Court Opinion

ID: 7095885
Source: CourtListenerOpinion
Date Created: 2022-07-24 12:10:56.715564+00
Date Added: 2024-06-11T16:13:14.857296
License: Public Domain

Beck, J.,
dissenting. In my opinion the judgments in these cases ought to be affirmed.
The ground of objection to the sixteenth instruction is that it holds the engineer authorized, in order to avoid the accident resulting in the destruction of the horses, to increase the danger to the passengers to' some extent; that is, if he could not have stopped the train “ without increasing the danger to his passengers to an unreasonable extent,” he was not negligent. It is insisted that if the act of checking the cars increased the danger to the passengers at all, the engineer was not required to attempt it. But it cannot be doubted that if it could have been done in the exercise of proper care for the passengers, though the danger to them had been increased not beyond the bounds of prudence and caution demanded by the law for their protection, his duty required him to make the attempt.
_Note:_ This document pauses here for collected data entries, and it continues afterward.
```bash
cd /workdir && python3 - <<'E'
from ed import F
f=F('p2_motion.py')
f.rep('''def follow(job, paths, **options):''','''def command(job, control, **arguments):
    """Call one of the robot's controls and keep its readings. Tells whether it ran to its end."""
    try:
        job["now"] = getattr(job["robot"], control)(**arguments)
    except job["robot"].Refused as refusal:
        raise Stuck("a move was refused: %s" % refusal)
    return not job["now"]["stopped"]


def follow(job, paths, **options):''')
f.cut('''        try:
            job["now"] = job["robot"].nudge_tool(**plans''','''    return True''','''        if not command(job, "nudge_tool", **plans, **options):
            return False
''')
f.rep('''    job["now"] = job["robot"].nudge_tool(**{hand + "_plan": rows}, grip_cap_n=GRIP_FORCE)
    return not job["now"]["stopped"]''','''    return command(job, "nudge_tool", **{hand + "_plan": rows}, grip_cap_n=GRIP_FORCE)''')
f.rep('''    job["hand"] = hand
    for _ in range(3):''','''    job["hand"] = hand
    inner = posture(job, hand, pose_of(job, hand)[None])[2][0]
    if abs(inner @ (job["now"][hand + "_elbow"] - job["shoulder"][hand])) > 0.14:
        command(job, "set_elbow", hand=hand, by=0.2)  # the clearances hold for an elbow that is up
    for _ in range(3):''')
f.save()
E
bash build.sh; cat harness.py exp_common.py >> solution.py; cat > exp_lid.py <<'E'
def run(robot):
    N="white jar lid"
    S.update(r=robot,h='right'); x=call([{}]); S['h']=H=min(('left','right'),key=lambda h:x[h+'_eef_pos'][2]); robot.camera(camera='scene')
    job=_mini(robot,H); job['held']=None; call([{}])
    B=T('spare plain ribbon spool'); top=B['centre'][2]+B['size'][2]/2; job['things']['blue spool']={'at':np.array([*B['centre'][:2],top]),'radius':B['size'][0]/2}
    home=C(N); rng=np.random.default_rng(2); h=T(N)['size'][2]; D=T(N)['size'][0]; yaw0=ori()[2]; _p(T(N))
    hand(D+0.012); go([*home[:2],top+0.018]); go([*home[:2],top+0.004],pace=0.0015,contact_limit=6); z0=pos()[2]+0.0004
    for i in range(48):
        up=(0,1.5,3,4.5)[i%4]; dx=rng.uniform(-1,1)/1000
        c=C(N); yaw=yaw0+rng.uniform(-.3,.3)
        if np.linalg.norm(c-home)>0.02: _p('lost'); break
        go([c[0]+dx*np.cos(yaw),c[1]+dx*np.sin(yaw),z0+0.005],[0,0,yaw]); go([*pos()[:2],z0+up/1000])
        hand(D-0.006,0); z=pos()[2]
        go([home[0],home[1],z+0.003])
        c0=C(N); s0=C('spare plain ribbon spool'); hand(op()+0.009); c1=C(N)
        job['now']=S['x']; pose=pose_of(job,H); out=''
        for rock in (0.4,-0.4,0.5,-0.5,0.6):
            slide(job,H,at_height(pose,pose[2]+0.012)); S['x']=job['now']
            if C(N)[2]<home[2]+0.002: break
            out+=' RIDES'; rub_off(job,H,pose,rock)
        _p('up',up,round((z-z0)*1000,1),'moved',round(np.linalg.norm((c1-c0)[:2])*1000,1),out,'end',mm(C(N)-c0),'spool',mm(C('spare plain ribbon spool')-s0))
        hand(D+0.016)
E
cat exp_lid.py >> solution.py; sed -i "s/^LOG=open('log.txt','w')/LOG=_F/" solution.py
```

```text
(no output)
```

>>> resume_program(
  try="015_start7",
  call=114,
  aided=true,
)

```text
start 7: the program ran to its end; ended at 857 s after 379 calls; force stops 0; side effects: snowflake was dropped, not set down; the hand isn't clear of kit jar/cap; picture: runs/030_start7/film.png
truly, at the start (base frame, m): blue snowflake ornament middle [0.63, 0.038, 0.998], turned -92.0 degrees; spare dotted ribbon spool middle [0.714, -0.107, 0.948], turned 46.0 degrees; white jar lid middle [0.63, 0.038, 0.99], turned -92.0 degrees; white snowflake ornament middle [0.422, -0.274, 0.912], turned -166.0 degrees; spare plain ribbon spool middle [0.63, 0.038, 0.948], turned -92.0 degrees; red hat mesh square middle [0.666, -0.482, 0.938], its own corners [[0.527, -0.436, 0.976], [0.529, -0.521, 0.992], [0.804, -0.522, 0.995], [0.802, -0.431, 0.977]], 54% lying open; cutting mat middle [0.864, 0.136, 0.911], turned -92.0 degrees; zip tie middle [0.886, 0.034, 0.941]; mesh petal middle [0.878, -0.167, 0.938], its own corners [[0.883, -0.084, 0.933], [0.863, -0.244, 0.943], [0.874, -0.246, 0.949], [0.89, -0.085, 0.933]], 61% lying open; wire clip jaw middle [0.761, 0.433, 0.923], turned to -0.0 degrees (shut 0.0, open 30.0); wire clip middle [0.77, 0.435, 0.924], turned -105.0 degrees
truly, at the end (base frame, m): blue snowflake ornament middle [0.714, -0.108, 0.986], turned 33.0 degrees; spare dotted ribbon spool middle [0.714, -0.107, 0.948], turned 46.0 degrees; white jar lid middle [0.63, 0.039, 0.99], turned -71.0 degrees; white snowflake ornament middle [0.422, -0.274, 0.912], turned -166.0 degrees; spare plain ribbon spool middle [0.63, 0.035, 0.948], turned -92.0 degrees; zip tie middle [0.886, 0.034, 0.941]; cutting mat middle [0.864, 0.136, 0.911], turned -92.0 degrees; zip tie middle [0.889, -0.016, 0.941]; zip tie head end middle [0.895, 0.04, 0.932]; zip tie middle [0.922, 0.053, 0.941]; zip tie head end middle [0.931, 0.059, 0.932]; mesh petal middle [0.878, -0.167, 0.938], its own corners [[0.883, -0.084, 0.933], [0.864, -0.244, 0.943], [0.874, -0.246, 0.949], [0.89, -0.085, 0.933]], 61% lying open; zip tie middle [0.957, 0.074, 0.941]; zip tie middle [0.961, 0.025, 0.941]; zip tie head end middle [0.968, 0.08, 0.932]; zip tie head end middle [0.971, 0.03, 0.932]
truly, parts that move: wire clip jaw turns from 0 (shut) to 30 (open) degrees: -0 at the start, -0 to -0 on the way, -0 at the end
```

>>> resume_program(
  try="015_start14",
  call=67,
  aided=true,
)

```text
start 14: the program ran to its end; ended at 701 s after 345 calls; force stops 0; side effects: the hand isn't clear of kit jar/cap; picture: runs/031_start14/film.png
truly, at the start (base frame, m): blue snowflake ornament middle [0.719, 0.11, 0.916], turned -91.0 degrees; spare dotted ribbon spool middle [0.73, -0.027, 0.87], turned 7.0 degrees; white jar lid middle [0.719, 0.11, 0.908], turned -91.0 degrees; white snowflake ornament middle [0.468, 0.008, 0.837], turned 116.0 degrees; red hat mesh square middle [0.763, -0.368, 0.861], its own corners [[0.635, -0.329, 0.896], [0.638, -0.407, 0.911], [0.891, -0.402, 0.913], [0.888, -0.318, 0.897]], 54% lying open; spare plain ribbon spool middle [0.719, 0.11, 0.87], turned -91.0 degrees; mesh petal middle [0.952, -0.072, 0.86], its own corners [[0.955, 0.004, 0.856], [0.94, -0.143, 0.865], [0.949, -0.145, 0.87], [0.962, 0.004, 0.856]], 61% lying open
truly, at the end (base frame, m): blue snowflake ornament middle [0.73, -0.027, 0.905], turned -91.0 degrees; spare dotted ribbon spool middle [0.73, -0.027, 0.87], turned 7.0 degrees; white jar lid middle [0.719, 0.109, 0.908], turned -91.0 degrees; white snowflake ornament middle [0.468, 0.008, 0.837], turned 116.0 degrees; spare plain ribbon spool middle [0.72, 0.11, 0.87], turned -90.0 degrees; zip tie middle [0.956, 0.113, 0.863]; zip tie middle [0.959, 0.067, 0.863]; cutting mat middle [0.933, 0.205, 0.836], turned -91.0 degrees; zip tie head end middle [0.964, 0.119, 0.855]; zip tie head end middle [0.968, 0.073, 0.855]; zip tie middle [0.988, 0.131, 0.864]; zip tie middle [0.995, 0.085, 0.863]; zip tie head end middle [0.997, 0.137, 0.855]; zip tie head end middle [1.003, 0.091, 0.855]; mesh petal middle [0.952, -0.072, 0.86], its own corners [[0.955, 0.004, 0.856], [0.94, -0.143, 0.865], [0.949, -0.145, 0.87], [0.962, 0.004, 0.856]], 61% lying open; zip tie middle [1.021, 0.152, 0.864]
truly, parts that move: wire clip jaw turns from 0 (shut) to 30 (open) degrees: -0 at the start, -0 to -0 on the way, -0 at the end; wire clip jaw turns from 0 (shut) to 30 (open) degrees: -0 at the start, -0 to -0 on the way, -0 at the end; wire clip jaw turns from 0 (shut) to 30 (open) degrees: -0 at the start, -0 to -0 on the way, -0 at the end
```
The unreasonable extent to which he is forbidden by the instruction to increase the danger to passengers, is that beyond the limit demanded by the care and prudence he was required to exercise by the law toward them.
The eighth instruction is doubtless objectionable, as it does not require a sufficiently high order of diligence for the safety of the passengers. But this error could not have affected prejudicially the rights of defendant at the trial.
Upon these grounds I am unable to concur in the foregoing opinion.